FAIL

The Post reports:

Metro and 30 other transit agencies across the country may have to pay billions of dollars to large banks as years-old financing deals unravel, potentially hurting service for millions of bus and train riders, transit officials said yesterday.

The problems are an unexpected consequence of the credit crisis, triggered indirectly by the collapse of American International Group, the insurance giant that U.S. taxpayers recently rescued from bankruptcy, officials said.

AIG had guaranteed deals between transit agencies and banks under which the banks made upfront payments that the agencies agreed to repay over time. But AIG’s financial problems have invalidated the company’s guarantees, putting the deals in technical default and allowing the banks to ask for all their money at once.

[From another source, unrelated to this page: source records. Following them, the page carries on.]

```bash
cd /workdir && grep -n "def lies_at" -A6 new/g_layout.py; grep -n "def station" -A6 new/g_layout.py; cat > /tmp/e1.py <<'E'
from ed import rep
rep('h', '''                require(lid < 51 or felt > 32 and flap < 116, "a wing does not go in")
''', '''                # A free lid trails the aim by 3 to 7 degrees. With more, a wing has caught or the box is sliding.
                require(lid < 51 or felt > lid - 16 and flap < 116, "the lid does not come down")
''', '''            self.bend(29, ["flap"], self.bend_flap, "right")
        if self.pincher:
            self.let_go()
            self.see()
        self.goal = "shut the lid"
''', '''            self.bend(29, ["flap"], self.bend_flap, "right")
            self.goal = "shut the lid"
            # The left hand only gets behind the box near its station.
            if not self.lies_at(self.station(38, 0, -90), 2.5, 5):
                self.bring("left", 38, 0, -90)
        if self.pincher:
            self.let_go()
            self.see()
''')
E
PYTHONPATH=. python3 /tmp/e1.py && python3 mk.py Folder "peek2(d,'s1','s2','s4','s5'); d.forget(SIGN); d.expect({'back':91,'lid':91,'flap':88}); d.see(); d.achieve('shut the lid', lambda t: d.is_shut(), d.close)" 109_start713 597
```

In Metro’s case, the regional transit agency could face up to $400 million in payments, the system’s chief financial officer, Carol Kissal, said in an interview yesterday. One bank, KBC Group of Belgium, has told Metro that it needs to pay $43 million by next week. Metro officials confirmed the details but declined to name the bank.

One might ask just what the hell was the point of giving AIG government credit worth $122 billion (and counting) if it wasn’t going to prevent the deals the firm guaranteed from falling apart. Go read the Post story; it will disgust you seventeen ways fron Sunday.


4 Responses to “FAIL”

  1. monkeyrotica Says:

    This is a golden opportunity for AIG to take over WMATA in exchange for that cash, and run it as a lean, mean, for-profit business.

    Because clearly they don’t know how to f***ing run a bank, so they might as well get into the mass transit business. It’ll be just like a game of Monopoly, complete with that old f**k with the top hat. I tell you, that KBC group is pure Baltic Avenue! Now, if you’ll excuse me, I’m late for the Short Line Railroad.

  2. YSF Says:

    And yet we need to find money to invest in our existing transit systems… Check out a discussion of the necessity of funding existing transit networks as the first priority of the next administration at the transport politic.

  3. low-tech cyclist Says:

    Meanwhile, the WaPo reported on Wednesday that banks are using their bailout money to buy up other banks. Not to mention, the money’s been going to healthy banks, who are snatching up Paulson’s deal because it’s too good to pass up.

  4. Cynical Synapse Says:

    The potential foreclosures of transit systems is the latest debacle in the morass created by the get-rich-quick financial charlatans. The finance-lease back deals seem not unlike the whole subprime house of cards.

    Funny how the banks are considering demanding payment now. Maybe, despite the taxpayer bailout, AIG is sinking fast.